Saturday, January 27, 2007

This Seems Obvious . . .

but if you're going to prove a violation of the Public Records Law -- an "unlawful refusal" in statutory parlance -- you have to prove that the record you requested, but were denied, actually exists. So said the Fourth DCA in the case of Hillier vs. City of Plantation, also reported at 935 So.2d 105 (4 DCA 2006).

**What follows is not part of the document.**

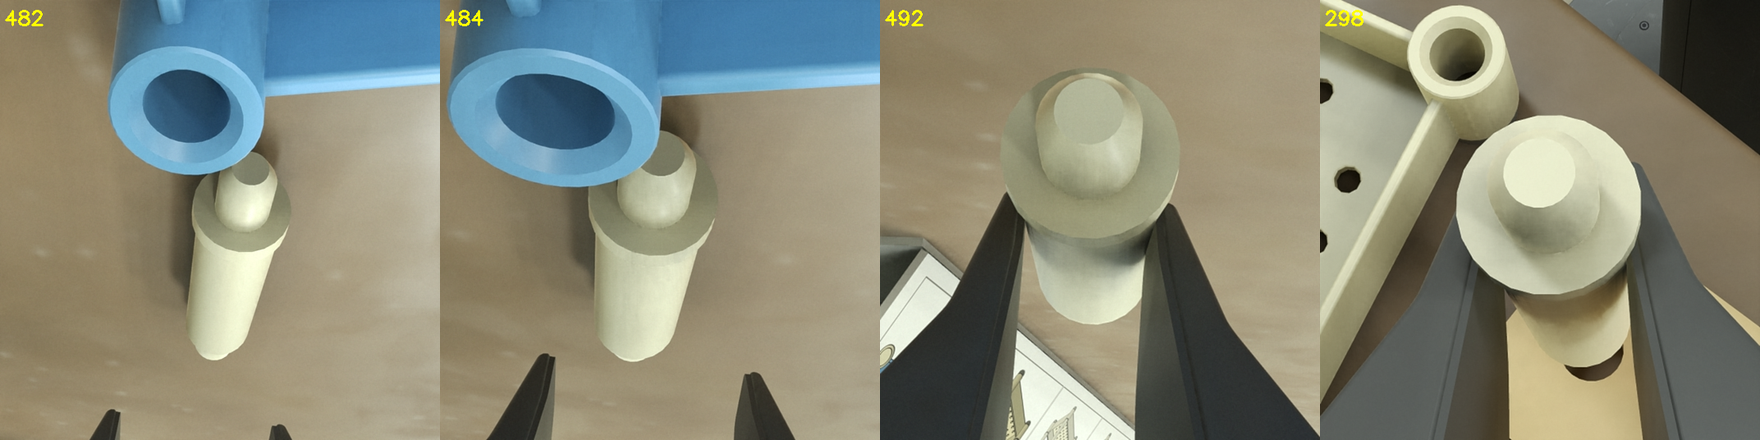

Hillier, a former City Councilman, filed a petition for writ of mandamus and a complaint for injunctive relief alleging that the City had denied him access to public records. The court noted that Hillier submitted "quite a number" of public records requests and that the City had furnished access to "voluminous documents." Nonetheless, Hillier maintained that not all of the requested records had been made available to him.

The court required Hillier to make a list of the specific records which he claimed he had been denied, which he did. More thoughts on the list a bit further on. Hillier's list had twelve items.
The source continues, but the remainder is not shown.